Monday, July 24, 2006
Does 'Separation of Church and State' Really Exist?
- By Warner Todd Huston
Secularists today have a catch phrase that they use like a club against religion in America. That club is named "The Separation of Church and State".
So many Americans have heard the phrase that they think it is one actually written right into the Constitution of the United States. Those who are more learned on the subject realize it is not. In fact, those who are learned on the subject know that it wasn't mentioned in any law, or even in the halls of Congress, until long after the Constitution was written. In fact, there was not much attention paid to the phrase at all until after Thomas Jefferson, the originator of the phrase, was long dead.
Not even the Supreme Court paid it much attention until the 1940s, so this “wall of separation” issue is not one that hails from the early Republic with the same meaning as it does today.
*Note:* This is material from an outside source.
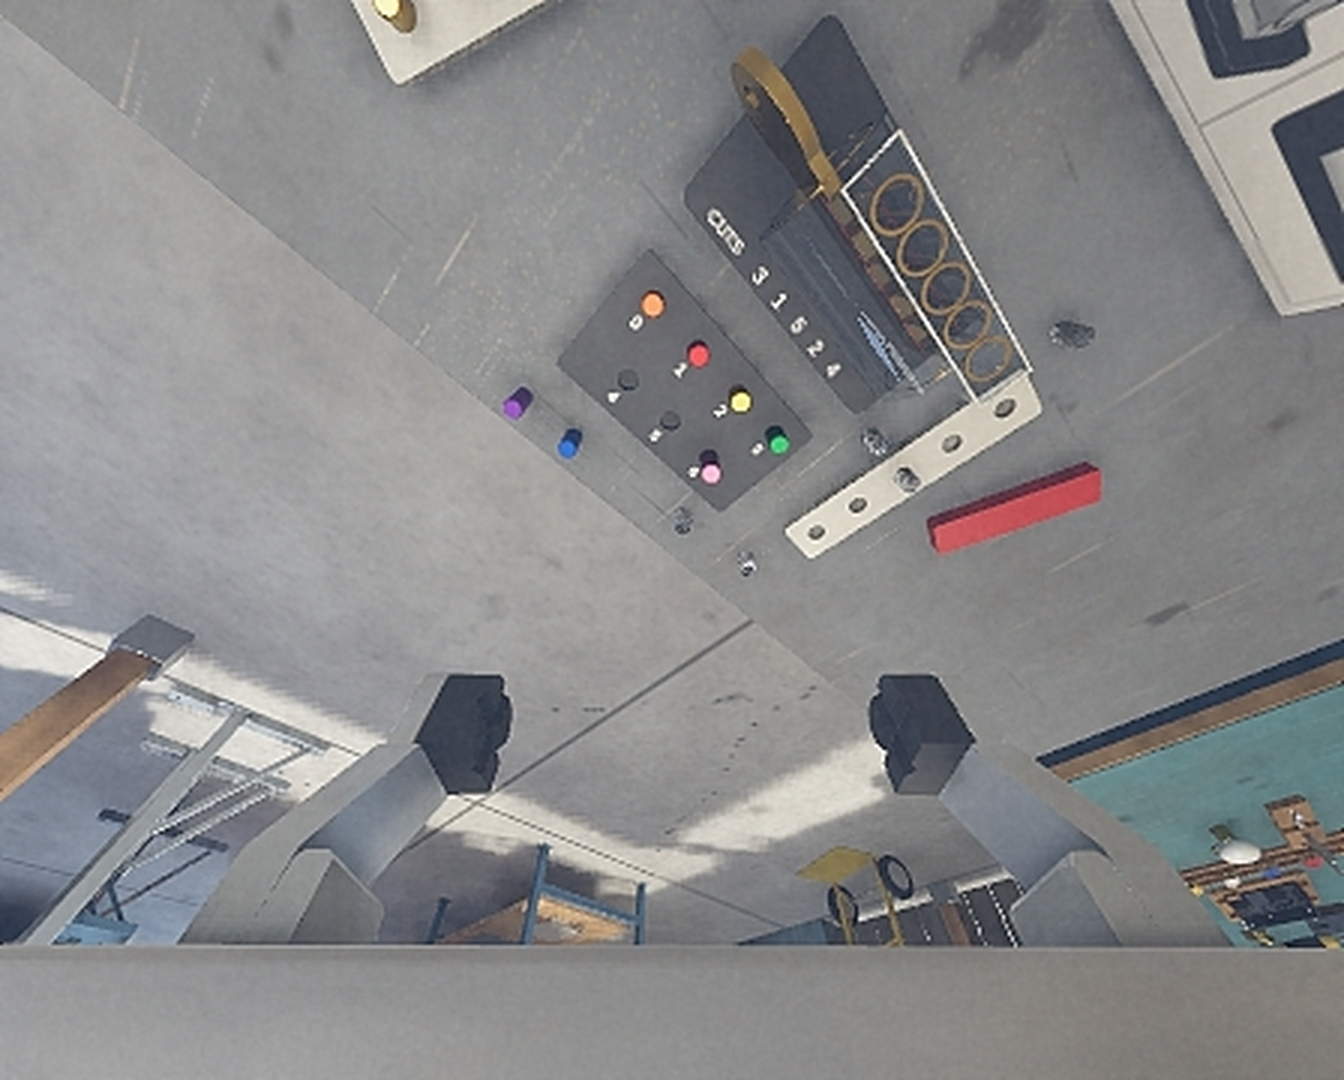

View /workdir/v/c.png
Our Founders had very different ideas about religion and government, ideas that were not nearly as simple as the stark black or white assumptions of the activists of today.
The Danbury Letter
The man who initially wrote the phrase, Thomas Jefferson, wrote it in an 1802 letter to a congregation of Baptist churchmen from Danbury, Connecticut. Only elected president of the United States but two years preciously, (1800 – 1808) Jefferson was responding to a letter sent him by the Danbury church members who were attempting to get his support for their struggle against the state's somewhat oppressive religious requirements for certain rights in that state -- not an unusual practice in the states at that time. While Jefferson's letter only obliquely addressed the Baptist's concerns, more importantly it addressed the Federal position on establishing a national religion because Jefferson’s reply was focused on the Federal issue, not that of the states.